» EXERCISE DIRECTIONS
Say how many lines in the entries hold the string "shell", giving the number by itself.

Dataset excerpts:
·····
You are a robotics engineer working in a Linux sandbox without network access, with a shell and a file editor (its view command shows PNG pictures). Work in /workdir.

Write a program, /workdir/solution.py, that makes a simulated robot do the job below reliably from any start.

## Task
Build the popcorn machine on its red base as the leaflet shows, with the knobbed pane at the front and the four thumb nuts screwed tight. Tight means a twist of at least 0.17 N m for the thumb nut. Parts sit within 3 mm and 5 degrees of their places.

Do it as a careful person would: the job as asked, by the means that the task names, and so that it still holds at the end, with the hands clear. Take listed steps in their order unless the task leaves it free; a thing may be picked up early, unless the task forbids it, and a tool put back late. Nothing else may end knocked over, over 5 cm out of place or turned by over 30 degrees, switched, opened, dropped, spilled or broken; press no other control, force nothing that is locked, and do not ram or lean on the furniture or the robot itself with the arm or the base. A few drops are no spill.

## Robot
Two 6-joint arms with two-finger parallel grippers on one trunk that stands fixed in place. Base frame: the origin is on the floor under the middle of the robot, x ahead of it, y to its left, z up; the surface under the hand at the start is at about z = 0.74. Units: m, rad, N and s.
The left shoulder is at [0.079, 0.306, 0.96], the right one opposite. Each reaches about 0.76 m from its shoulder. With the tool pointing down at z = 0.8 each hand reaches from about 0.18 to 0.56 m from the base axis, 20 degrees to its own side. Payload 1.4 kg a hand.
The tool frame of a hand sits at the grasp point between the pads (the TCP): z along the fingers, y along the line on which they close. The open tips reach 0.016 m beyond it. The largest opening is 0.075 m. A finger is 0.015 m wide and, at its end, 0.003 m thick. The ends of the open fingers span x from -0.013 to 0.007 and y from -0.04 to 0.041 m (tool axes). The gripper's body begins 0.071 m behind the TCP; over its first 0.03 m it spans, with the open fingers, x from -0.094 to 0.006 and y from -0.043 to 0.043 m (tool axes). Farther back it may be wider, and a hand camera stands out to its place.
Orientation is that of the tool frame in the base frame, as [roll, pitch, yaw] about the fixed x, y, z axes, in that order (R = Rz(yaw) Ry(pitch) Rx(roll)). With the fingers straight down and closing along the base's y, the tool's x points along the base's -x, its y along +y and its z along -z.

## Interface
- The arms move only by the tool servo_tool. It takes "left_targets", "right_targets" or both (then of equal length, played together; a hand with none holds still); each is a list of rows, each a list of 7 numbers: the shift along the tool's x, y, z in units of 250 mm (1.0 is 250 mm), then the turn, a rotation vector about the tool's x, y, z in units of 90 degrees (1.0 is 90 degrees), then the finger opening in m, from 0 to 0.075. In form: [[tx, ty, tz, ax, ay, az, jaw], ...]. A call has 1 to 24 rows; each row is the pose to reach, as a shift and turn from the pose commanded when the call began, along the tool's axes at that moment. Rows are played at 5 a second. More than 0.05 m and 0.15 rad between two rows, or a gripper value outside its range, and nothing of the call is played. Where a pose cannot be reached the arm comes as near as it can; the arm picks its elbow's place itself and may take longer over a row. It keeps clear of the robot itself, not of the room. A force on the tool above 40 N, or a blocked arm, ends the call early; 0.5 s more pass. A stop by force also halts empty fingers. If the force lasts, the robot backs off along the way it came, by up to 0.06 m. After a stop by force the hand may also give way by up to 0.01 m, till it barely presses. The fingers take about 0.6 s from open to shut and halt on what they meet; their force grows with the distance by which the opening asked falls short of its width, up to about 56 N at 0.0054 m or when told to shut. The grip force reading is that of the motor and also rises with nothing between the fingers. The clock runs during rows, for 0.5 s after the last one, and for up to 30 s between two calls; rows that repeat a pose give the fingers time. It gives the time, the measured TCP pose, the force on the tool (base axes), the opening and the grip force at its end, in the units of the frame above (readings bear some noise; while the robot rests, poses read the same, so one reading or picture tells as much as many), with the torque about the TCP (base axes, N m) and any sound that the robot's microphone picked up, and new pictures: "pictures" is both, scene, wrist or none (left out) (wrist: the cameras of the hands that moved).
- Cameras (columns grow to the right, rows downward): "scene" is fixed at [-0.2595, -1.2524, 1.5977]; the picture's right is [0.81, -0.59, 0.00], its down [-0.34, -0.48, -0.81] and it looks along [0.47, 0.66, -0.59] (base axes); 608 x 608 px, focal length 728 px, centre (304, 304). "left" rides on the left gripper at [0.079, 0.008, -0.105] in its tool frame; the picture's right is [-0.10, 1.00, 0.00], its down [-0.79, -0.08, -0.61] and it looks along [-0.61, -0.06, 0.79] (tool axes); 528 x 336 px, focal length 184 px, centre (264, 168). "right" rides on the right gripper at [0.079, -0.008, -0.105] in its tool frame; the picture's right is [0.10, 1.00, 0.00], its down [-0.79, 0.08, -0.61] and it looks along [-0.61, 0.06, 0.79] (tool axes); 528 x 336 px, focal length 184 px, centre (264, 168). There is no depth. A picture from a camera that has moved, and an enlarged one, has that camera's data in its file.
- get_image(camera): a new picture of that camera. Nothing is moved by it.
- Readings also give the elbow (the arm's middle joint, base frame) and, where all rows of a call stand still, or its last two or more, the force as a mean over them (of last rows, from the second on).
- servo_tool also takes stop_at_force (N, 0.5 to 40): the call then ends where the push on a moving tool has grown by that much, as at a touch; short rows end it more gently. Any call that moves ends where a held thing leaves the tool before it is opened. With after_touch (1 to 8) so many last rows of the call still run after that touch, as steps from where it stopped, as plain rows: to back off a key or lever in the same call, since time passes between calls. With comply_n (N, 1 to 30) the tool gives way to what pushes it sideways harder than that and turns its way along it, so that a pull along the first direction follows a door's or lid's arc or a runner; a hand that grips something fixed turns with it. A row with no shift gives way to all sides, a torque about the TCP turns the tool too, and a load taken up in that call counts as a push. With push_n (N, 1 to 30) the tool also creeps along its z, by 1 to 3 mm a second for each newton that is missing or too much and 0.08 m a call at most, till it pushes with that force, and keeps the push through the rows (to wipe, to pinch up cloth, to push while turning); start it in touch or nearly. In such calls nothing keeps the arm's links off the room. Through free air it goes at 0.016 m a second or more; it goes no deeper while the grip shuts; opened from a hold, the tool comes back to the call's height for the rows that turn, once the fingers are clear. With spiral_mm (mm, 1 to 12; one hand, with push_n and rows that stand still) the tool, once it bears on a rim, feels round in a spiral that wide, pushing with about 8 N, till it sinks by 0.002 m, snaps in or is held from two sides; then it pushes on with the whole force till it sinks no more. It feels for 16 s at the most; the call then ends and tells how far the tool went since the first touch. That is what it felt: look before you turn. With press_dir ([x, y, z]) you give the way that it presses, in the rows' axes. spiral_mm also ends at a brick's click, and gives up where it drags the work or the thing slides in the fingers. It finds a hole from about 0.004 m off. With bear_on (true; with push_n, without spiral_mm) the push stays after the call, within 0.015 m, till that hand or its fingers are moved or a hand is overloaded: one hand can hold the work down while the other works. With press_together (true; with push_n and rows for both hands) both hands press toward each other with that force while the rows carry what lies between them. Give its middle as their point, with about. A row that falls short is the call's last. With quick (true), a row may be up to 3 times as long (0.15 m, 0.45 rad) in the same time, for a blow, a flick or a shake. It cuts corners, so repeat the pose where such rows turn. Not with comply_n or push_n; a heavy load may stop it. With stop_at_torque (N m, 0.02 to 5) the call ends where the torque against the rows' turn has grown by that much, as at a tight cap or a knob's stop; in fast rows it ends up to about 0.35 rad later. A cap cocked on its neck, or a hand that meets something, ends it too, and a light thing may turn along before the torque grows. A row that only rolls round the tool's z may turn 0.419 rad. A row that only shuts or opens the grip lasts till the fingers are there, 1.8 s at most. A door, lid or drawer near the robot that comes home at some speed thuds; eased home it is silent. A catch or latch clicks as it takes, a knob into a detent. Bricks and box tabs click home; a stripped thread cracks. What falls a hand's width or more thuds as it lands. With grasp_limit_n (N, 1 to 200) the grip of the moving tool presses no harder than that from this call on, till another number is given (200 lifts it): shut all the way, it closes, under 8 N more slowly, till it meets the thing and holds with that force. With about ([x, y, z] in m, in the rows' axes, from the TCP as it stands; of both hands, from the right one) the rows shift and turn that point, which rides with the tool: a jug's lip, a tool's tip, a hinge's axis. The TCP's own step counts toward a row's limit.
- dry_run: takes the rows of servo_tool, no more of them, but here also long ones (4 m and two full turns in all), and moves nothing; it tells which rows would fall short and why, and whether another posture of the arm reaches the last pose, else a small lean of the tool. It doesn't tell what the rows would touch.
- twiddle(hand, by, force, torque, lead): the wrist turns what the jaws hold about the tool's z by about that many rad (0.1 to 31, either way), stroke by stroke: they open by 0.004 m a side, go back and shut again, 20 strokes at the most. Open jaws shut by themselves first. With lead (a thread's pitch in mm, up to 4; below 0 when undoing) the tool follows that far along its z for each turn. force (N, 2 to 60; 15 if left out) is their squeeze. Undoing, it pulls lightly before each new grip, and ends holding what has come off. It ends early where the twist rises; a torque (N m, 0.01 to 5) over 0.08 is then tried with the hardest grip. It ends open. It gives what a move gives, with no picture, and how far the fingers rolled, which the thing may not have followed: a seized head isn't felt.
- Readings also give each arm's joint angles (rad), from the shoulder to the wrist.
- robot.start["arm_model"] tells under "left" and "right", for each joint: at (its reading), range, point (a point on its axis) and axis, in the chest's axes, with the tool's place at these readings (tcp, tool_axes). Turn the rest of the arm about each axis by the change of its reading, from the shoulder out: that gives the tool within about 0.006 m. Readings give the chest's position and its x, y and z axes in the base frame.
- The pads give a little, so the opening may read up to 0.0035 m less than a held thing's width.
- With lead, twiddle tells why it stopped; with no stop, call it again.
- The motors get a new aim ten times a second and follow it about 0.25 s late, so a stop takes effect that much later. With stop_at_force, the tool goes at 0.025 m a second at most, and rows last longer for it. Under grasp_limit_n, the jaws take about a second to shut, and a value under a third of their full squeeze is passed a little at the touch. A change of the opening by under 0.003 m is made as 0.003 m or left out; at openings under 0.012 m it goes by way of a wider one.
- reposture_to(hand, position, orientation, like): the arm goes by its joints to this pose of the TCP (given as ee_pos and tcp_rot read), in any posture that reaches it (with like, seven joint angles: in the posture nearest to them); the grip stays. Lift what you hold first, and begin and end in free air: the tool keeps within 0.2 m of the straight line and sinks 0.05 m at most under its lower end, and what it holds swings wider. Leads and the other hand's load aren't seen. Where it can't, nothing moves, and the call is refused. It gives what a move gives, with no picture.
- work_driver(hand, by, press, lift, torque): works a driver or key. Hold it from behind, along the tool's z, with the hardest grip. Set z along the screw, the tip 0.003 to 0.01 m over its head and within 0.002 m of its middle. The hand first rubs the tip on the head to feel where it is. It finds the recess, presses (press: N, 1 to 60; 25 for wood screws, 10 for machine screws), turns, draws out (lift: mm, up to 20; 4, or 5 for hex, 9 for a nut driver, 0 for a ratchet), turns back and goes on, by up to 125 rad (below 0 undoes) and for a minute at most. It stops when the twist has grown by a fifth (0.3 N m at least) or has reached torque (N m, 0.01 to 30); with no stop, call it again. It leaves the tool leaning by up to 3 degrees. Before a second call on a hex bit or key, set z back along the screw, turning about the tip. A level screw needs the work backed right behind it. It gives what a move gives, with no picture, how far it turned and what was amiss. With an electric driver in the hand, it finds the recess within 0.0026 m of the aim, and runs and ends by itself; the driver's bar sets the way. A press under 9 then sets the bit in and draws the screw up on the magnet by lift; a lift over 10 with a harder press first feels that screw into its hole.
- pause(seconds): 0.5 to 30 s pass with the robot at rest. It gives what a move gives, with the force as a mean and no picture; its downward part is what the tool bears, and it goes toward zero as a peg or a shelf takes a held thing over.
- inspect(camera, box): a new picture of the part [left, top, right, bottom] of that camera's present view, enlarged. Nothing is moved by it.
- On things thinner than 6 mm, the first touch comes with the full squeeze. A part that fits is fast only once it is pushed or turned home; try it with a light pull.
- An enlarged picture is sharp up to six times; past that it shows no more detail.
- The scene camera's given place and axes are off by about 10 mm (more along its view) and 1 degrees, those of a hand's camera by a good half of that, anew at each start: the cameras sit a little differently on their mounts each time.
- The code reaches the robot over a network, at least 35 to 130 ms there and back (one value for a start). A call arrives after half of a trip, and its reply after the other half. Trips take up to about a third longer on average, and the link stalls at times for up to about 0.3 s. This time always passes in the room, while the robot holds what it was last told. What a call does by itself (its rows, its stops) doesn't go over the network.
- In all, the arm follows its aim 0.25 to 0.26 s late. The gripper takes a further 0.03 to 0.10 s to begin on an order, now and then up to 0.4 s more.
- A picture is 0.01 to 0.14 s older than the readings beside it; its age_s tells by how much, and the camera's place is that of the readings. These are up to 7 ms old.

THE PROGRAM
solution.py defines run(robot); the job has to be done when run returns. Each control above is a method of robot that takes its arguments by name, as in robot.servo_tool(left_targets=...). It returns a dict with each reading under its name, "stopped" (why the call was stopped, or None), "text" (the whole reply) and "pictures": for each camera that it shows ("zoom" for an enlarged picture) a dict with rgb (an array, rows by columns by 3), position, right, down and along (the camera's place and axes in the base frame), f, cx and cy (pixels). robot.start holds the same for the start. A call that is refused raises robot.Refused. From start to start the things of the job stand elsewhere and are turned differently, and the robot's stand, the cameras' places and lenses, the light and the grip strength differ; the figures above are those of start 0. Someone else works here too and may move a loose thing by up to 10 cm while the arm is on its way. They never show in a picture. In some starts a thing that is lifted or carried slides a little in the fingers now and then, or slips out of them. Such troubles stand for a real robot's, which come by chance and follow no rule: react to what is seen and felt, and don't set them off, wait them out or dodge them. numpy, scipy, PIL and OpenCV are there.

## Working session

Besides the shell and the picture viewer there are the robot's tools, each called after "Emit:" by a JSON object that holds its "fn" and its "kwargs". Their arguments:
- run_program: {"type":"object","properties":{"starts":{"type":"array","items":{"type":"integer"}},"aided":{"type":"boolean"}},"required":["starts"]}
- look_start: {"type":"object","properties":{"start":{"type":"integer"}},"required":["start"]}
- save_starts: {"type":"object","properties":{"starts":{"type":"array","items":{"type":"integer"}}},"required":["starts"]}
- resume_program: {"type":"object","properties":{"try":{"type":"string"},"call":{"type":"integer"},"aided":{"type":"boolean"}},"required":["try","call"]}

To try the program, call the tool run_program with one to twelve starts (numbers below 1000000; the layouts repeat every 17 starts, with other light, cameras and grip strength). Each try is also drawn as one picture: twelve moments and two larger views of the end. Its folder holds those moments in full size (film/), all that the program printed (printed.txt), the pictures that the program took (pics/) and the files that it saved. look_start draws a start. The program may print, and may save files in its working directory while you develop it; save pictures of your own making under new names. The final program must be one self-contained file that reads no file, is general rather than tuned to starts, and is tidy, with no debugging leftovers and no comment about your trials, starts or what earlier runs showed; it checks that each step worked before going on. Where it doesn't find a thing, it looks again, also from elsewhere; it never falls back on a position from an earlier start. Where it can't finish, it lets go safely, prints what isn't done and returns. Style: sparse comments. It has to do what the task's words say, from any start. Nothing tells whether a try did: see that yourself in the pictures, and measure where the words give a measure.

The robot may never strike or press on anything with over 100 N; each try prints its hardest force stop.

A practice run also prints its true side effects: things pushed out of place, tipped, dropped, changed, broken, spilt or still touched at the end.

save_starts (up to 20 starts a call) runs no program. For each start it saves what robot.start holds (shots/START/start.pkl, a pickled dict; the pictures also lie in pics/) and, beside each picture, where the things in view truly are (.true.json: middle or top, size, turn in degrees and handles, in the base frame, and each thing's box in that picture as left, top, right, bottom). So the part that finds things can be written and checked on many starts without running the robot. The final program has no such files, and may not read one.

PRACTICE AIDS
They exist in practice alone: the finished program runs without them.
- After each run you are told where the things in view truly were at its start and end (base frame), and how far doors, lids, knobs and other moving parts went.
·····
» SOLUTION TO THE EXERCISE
2